Selasa, 08 April 2008

Enam Jam Dari Bandung

ini perjalanan saya Februari kemaren... tapi masih keinget-inget sampe sekarang... makanya saya tulis lagi di sini...

Mendung turun pelan-pelan di atas langit Bandung Selatan, hari Senin 4 Februari 2008, sekitar jam 10 lewat. Tapi si CJ hitam putih tetap melaju, meski dihadang kabut melayang menaungi bumi Pangalengan. Sedikit gerimis membasahi berhektar-hektar kebun teh, dan para wanita pemetik teh tampak baru selesai melaksanakan tugasnya siang itu. saya tersenyum sendiri, baru sadar dari mana mungkin beberapa desainer mendapat ilham rancangannya, waktu seorang gadis pemetik teh terlewati si CJ hitam putih yang saya tumpangi : baju tangan panjang over size abu-abu dari kaus yang sudah tampak sangat nyaman, menutupi selembar baju ungu tua yang tampak lebih ketat dibawahnya dengan panjang setengah paha, scarf membelit leher, dan celana panjang abu-abu yang dimasukkan ke dalam boot hijau army, serta satu lagi peralatan ‘perang’ yang menyertai waktu-waktu dinasnya, bandana hijau tua yang menutupi sebagian rambut. Tapi yang pasti ngga mungkin juga ada caping seperti yang ditenteng si gadis pemetik teh di atas catwalk.

This is the catwalk of true life… dimana ibu-ibu tua renta masih harus nyuhun suluh alias membawa kayu bakar di kepala dari hutan yang jauhnya empat sampai enam kilo dari rumahnya, dimana anak-anak sekolah jalan kaki dari rumah sepagi mungkin supaya jara 2-3 kilo ngga bikin mereka terlambat duduk di kelas, dimana gadis-gadis remaja harus rela melepas kesempatan sekolah karena harus menikah demi keluar dari jeratan ekonomi, dan para ayah benar-benar menghitam punggungnya demi sekarung kacang untuk bisa ditukar dengan seliter beras.

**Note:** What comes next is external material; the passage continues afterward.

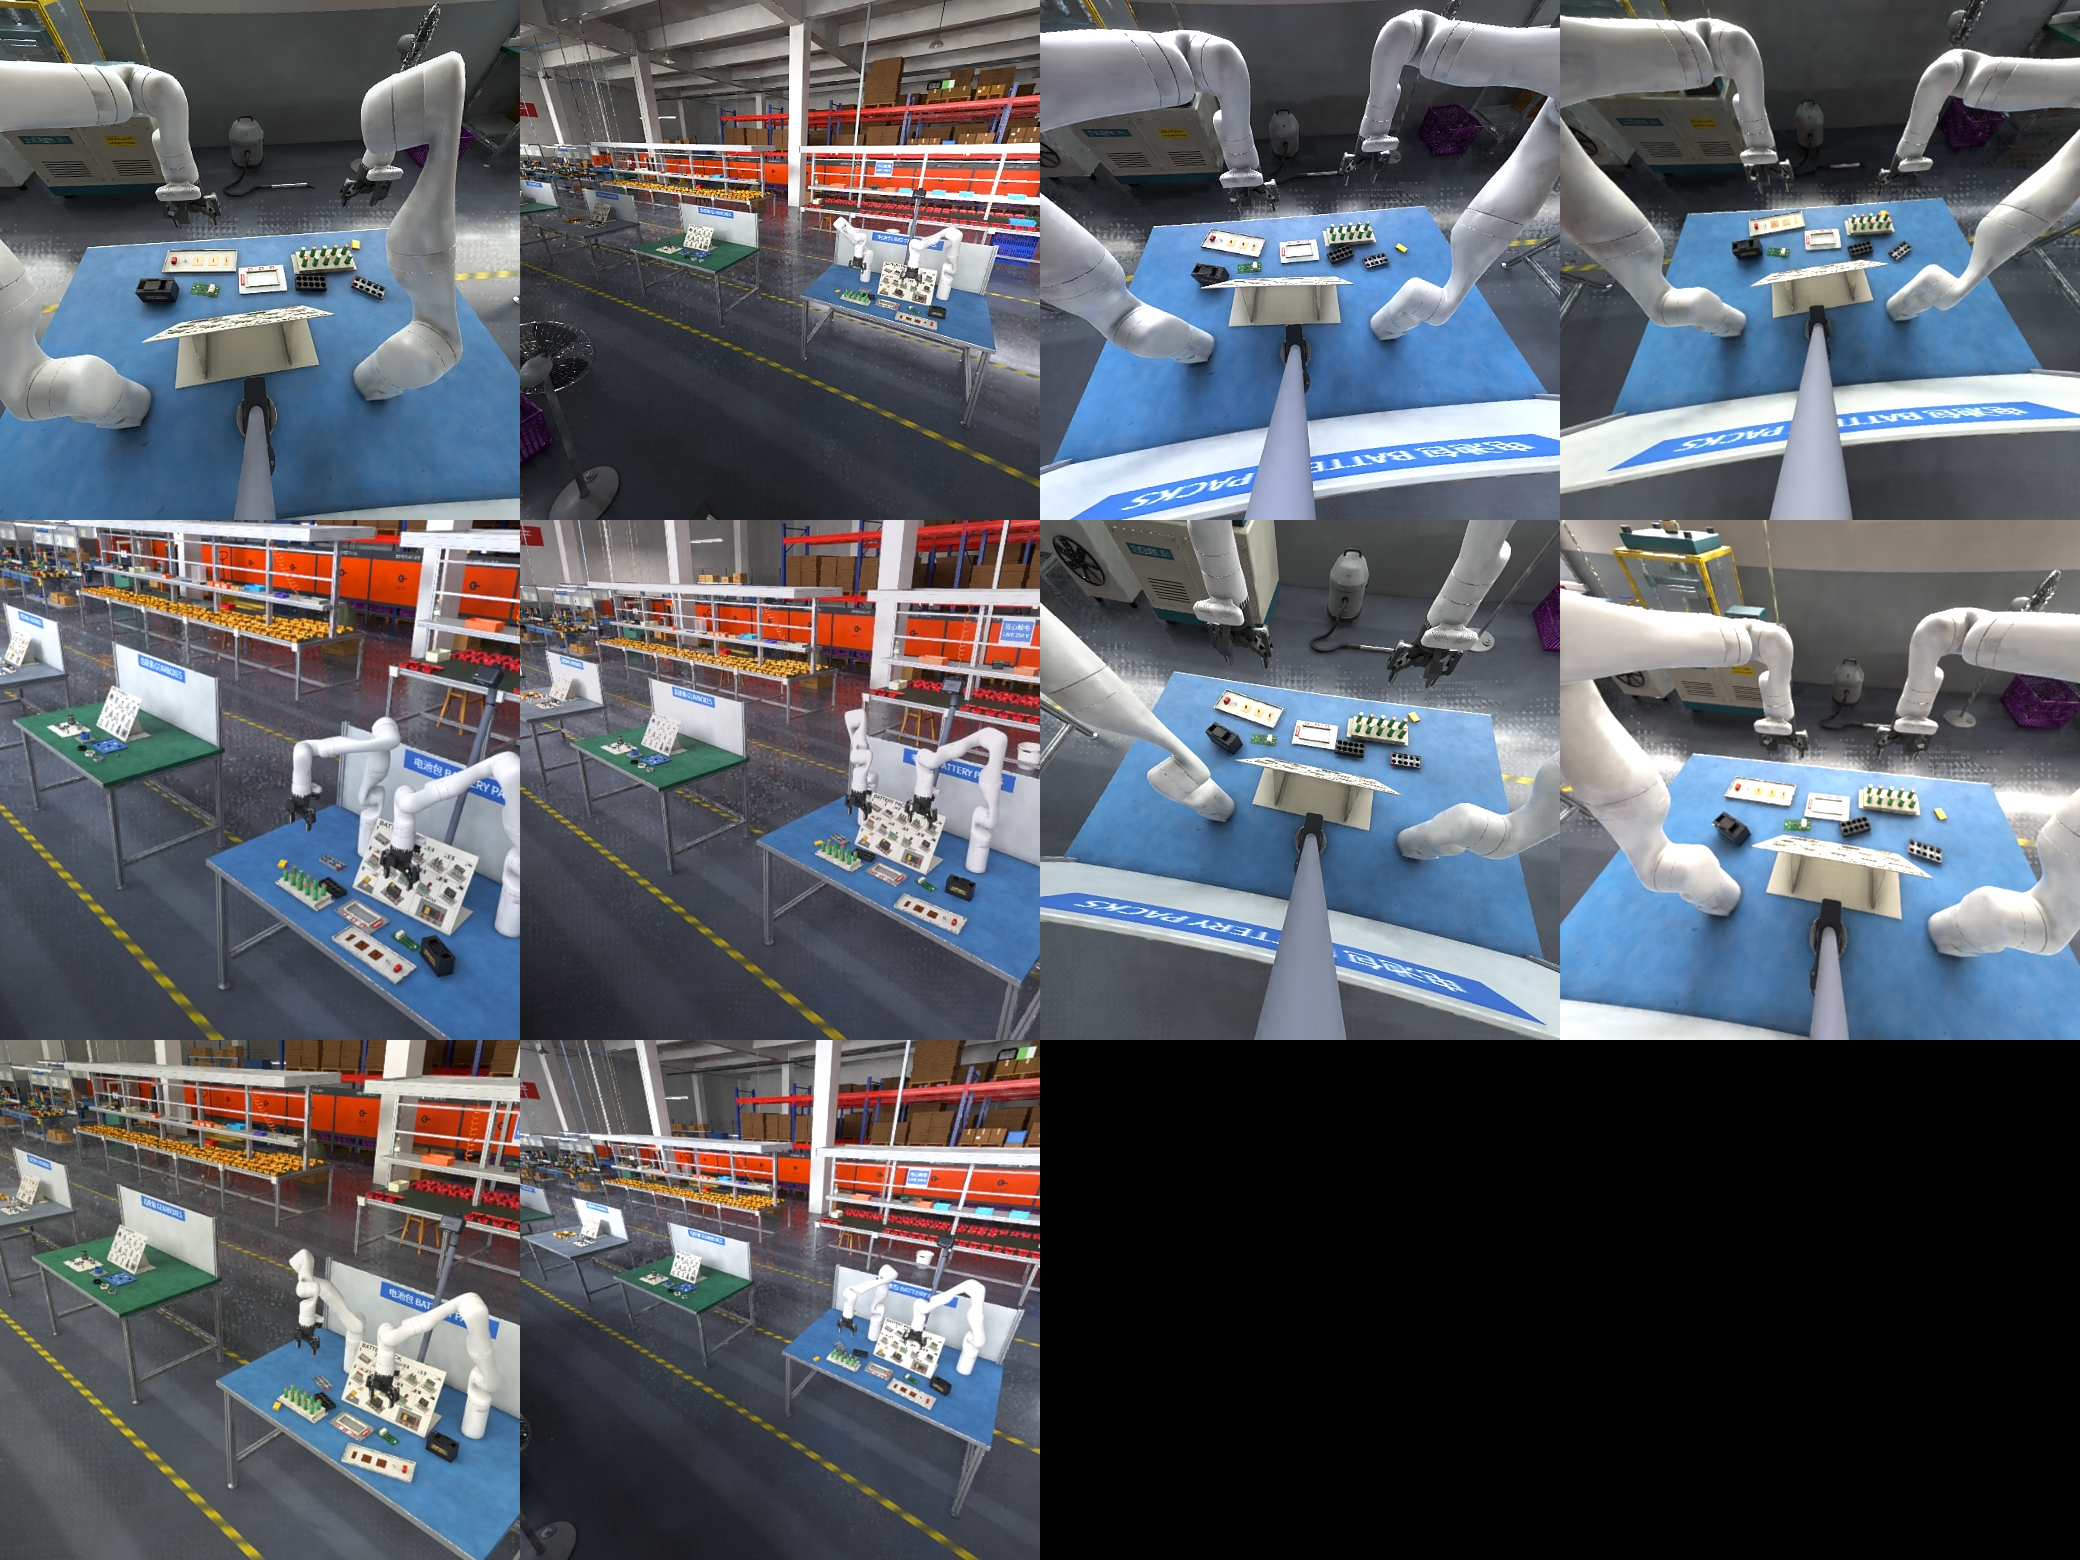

kotakotaSekitar jam ½ 1 siang, akhirnya sampe juga di tempat tujuan pertama : Cisewu. Sebuah kecamatan, meski disebut 'kota' , hiruk pikuknya jauh beda dengan Bandung.rumah-rumahnya dibangun di pinggiran jalan besar, sebagian diatas bukit-bukit diantara pohon-pohon besar nan tinggi. Saya buru-buru merogoh tas, periksa HP. Hah! Masih ada sinyal. Fuuh! Kedatangan kami (Saya, sepupu perempuan saya, Paman dan Bibi) disambut singkong goreng yang pulen bukan main, tanpa melewai proses perebusan dengan bumbu A,B,C,D, Cuma bawang putih dan garam. Dimasak diatas wajan tanpa lapis Teflon, dengan tenaga hawu (tungku sederhana berbahan bakar kayu). Kayu-kayu panjang menjulur masuk ke hawu dalam dapur berlantai papan, api menyala merah dan besar, tapi si Ibu pemilik rumah tampak sumringah dan terbiasa dengan itu. Ngga takut apinya kelewat besar terus membakar seluruh rumah yang bahannya dari bilik dan papan. Bahkan dengan santainya juga menggendong anak balitanya sambli mengobrol dengan kami.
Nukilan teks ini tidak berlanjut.